The Society supports all New Zealanders to explore, discover and share knowledge.
The recent suggestion by a group of University of Auckland academics that mātauranga Māori is not a valid truth is utterly rejected by Royal Society Te Apārangi. The Society strongly upholds the value of mātauranga Māori and rejects the narrow and outmoded definition of science outlined in The Listener – Letter to the Editor.
It deeply regrets the harm such a misguided view can cause.
Harm indeed. Far more harmful to the country and its youth to teach mythology and legend as science! The RSNZ apparently has no idea what science really is.

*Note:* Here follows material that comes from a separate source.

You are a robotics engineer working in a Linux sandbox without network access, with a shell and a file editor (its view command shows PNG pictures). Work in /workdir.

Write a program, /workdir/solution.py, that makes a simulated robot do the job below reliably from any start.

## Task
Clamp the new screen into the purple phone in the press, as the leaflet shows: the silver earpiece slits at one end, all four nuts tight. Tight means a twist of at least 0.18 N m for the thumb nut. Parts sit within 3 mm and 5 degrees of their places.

But the teaching of MM as science is almost a foregone conclusion for, as the Wokest of Western countries, New Zealanders worship the Treaty as almost the Bible for guiding national behavior, and nearly everything Māori has become sacred and immune to criticism. The many supporters of the “Satanic Seven,” as I called them, were forced to keep quiet, for public support of their stand could do severe professional damage to academics, as it has already. Self-censoring about MM is pervasive in New Zealand, as I’ve learned from many private emails.
This post brings an end to the Royal Society issue, though not to the MM skirmish itself. In short, 5 complaints were made to the RS about Nola and Cooper as signers of the Listener letter (Corballis was also a member, but complaints against him were dropped when he died.) The Royal Society of New Zealand, to its shame, decided to investigate two of the complaints and produced a confidential report.
In the meantime, the kerfuffle came to world attention. It was reported in the Daily Fail, and Richard Dawkins wrote a letter to the Listenersupporting the views of the Satanic seven. I even heard that the Royal Society of London wrote a reproving letter to the Royal Society of New Zealand, though I can’t verify this. All this put the Royal Society of New Zealand in a bad light.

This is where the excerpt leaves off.